- Interactive map of Gmina Somonino
- Coordinates (Somonino): 54°16′36″N 18°11′56″E﻿ / ﻿54.27667°N 18.19889°E
- Country: Poland
- Voivodeship: Pomeranian
- County: Kartuzy
- Seat: Somonino

Area
- • Total: 112.27 km^{2} (43.35 sq mi)

Population (2006)
- • Total: 9,214
- • Density: 82.07/km^{2} (212.6/sq mi)
- Website: https://www.somonino.pl

= Gmina Somonino =

Gmina Somonino (Somònino) is a rural gmina (administrative district) in Kartuzy County, Pomeranian Voivodeship, in northern Poland. Its seat is the village of Somonino, which lies approximately 7 km south of Kartuzy and 30 km west of the regional capital Gdańsk.

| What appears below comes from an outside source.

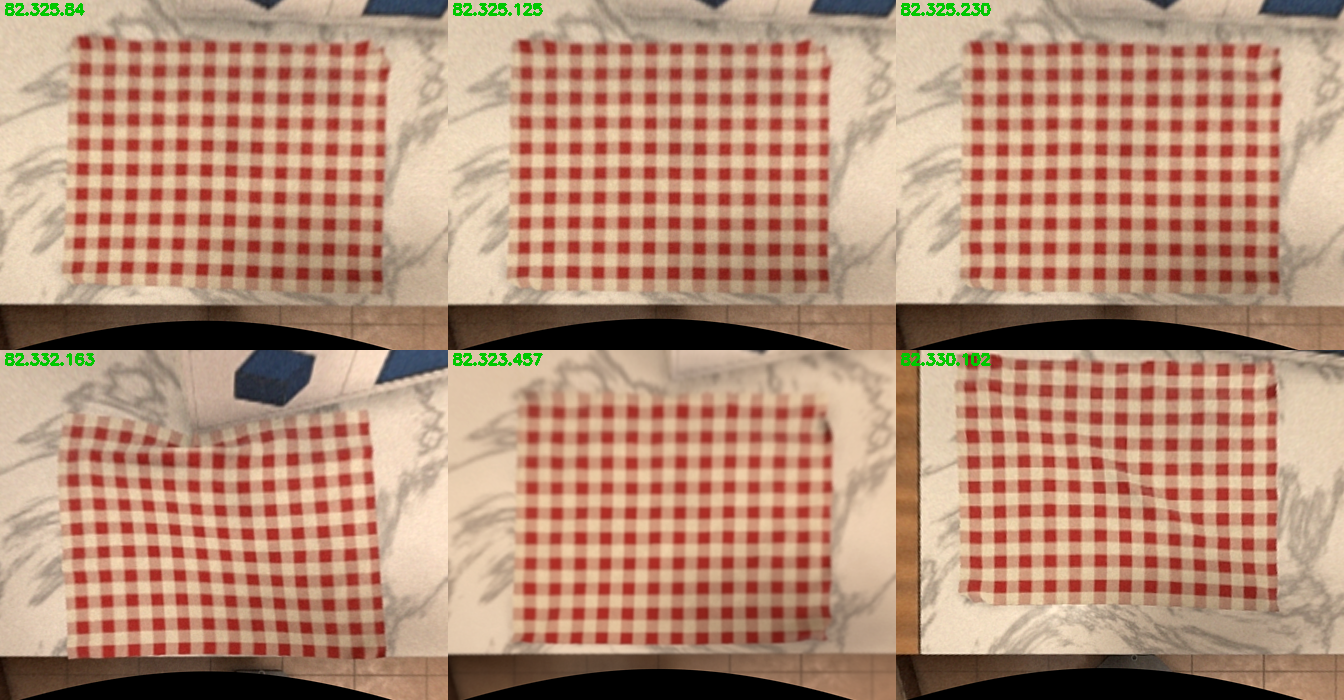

The gmina covers an area of 112.27 km2, and as of 2006 its total population is 9,214.

The gmina contains part of the protected area called Kashubian Landscape Park.

==Villages==
Gmina Somonino contains the villages and settlements of Borcz, Borcz-Leśniczówka, Chylowa Huta, Dębowo, Egiertowo, Goręczyno, Graniczny Dwór, Hopowo, Jeknica, Kamela, Kaplica, Kolańska Huta, Koszowatka, Lisia Góra, Mały Dwór, Nowy Dwór, Ostowo, Ostrzyce, Patoka, Piotrowo, Połęczyno, Pstra Suka, Ramleje, Rąty, Rokitki, Rybaki, Sarni Dwór-Leśniczówka, Sarnówko, Sławki, Sławki Górne, Somonino, Stacja Wieżyca, Starkowa Huta, Stary Dwór, Trątkownica, Wyczechowo and Wyczechowo-Osady.

==Neighbouring gminas==
Gmina Somonino is bordered by the gminas of Kartuzy, Kościerzyna, Nowa Karczma, Przywidz, Stężyca and Żukowo.